Everywhere there is a total want of symmetry and taste. I saw
something of the garden, walked through the first and second
courtyard, and even peeped into the third. In the last two yards
the buildings are remarkable for the number of cupolas they exhibit.
I saw a few rooms and large halls quite full of a number of European
things, such as furniture, clocks, vases, etc. My expectations were
sadly damped. The place where the heads of pashas who had fallen
into disfavour were exhibited is in the third yard. Heaven be
praised, no severed heads are now seen stuck on the palings.

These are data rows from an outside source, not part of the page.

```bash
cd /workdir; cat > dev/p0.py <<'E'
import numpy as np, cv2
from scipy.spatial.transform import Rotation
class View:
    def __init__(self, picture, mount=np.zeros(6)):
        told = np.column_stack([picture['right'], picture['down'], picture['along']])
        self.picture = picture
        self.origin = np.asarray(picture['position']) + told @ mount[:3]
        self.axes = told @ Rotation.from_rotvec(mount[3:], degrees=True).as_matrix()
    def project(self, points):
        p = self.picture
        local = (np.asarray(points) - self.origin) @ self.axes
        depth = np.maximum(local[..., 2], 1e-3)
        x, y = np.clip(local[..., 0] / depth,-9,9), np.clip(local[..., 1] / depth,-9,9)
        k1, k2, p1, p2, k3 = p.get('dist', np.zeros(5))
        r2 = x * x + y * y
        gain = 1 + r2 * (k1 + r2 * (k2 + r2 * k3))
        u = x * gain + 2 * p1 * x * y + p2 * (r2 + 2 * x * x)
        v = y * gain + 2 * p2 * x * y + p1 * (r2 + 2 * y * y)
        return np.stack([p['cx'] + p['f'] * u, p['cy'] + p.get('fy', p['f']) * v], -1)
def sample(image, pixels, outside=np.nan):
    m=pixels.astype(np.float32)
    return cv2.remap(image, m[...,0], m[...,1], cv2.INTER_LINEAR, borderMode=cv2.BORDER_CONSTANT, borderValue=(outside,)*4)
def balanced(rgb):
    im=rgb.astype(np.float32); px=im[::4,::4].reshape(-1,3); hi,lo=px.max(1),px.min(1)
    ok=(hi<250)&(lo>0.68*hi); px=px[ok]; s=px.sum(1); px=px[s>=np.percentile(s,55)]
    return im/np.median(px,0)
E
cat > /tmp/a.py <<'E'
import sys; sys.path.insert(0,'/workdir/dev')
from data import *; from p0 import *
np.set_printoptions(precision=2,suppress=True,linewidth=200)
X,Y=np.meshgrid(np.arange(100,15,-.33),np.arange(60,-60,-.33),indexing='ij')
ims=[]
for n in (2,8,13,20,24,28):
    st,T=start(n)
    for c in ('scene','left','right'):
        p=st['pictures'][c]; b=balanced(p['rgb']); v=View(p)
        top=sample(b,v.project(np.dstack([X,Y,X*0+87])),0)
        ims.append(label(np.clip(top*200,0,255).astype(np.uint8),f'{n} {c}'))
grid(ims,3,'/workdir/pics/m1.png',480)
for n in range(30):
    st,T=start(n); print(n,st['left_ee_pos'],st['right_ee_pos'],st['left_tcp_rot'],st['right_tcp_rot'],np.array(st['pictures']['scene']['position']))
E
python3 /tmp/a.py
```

I was not fortunate enough to be admitted into the imperial harem; I
did not possess sufficient interest to obtain a view of it. At a
later period of my journey, however, I succeeded in viewing several
harems.
THE HIPPODROME
is the largest and finest open place in Constantinople. After those
of Cairo and Padua, it is the most spacious I have seen any where.
Two obelisks of red granite, covered with hieroglyphics, are the
only ornaments of this place. The houses surrounding it are built,
according to the general fashion, of wood, and painted with oil-
colours of different tints. I here noticed a great number of pretty
children's carriages, drawn by servants. Many parents assembled
here to let their children be driven about.
Not far from the Hippodrome are the great cisterns with the thousand
and one pillars. Once on a time this gigantic fabric must have
presented a magnificent appearance. Now a miserable wooden
staircase, lamentably out of repair, leads you down a flight of
thirty or forty steps into the depths of one of these cisterns, the
roof of which is supported by three hundred pillars. This cistern
is no longer filled with water, but serves as a workshop for silk-
spinners. The place seems almost as if it had been expressly built
for such a purpose, as it receives light from above, and is cool in
summer, and warm during the winter. It is now impossible to
penetrate into the lower stories, as they are either filled with
earth or with water.
The aqueducts of Justinian and Valentinian are stupendous works.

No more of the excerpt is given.